Çok sayıda parti, platform ve derneğinin içinde yer aldığı Kürdistani İttifak Çalışması, Türk devletinin dün Zaxo’ya bağlı Perex köyünde gerçekleştirdiği katliama ilişkin ortak yazılı açıklama yaptı. “Acımız büyük ve biz Kürdistani partiler olarak bu katliamı ve insanlık suçunu en sert şekilde lanetliyoruz” denilen açıklamada, katledilenlerin ailesine ve Kürt halkına baş
Sağlığı dileğinde bulunuldu.
‘KÜRT HALKINA YÖNELİK KATLİAMLARIN DEVAMIDIR’
Açıklamada, söz konusu saldırının Kürt halkı ile Kürdistan topraklarına yönelik onlarca yıldır devam eden sistematik işgal ve katliam politikalarının bilinçli bir sonucu olduğuna dikkat çekilerek, “Roboski, Kuşkonar, Kuşağılı, Vartinis, Efrin, Serêkaniyê başta olmak üzere Kürt halkına ve sivillere yönelik gerçekleştirilen katliamların devamıdır.

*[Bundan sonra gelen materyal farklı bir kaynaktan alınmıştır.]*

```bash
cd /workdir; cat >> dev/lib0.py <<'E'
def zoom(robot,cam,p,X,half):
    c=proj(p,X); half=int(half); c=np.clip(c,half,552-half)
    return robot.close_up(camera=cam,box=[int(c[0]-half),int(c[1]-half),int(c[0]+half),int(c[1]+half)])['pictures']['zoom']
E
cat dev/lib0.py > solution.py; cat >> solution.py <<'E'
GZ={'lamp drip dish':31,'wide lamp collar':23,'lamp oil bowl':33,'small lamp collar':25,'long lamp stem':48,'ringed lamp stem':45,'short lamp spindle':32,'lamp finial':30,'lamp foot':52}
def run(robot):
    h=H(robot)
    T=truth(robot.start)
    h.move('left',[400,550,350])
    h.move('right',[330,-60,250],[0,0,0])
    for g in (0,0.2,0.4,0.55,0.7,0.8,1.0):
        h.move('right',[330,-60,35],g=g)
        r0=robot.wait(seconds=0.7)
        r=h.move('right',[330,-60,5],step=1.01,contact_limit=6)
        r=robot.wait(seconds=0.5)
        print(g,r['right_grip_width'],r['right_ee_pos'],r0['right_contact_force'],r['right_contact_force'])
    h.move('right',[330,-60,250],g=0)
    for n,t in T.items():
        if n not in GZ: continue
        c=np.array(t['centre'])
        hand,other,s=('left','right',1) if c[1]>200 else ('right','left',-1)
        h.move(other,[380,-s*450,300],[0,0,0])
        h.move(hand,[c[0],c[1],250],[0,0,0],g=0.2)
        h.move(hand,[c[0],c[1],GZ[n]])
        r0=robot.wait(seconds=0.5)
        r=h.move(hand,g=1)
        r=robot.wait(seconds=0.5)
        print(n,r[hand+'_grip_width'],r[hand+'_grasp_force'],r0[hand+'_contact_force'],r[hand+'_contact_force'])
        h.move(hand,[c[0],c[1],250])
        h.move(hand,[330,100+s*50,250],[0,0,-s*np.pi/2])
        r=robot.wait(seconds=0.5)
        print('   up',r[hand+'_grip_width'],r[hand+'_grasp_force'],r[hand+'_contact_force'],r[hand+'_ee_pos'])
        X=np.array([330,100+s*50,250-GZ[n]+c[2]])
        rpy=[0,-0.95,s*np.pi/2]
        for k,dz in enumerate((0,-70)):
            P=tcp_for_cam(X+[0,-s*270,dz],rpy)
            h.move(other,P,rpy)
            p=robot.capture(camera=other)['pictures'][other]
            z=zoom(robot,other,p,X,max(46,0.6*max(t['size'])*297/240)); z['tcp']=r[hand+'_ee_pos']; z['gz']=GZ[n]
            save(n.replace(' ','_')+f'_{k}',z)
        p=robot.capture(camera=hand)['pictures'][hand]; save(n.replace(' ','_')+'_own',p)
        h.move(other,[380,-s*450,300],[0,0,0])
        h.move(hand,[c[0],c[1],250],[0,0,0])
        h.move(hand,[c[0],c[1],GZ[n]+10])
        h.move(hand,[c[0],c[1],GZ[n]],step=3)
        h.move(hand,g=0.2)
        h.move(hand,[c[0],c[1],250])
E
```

Dünyanın gözü önünde ve çoğunlukla egemen devletlerin desteği ile Kürt halkına karşı beslenen kadim düşmanlık politikaları şimdiye kadar benzer yüzlerce katliamın yaşanmasına neden olmuştur. Bu saldırı ile hedeflenen Kürt halkının yaşam hakkı, kimliği, varlığıdır. Ancak son saldırıda da görüldüğü gibi işgal ve savaş ısrarı bölgeyi de istikrarsızlaştırmakta, sivil katliamlara sebep olmaktadır” şeklinde ifadelere yer verildi.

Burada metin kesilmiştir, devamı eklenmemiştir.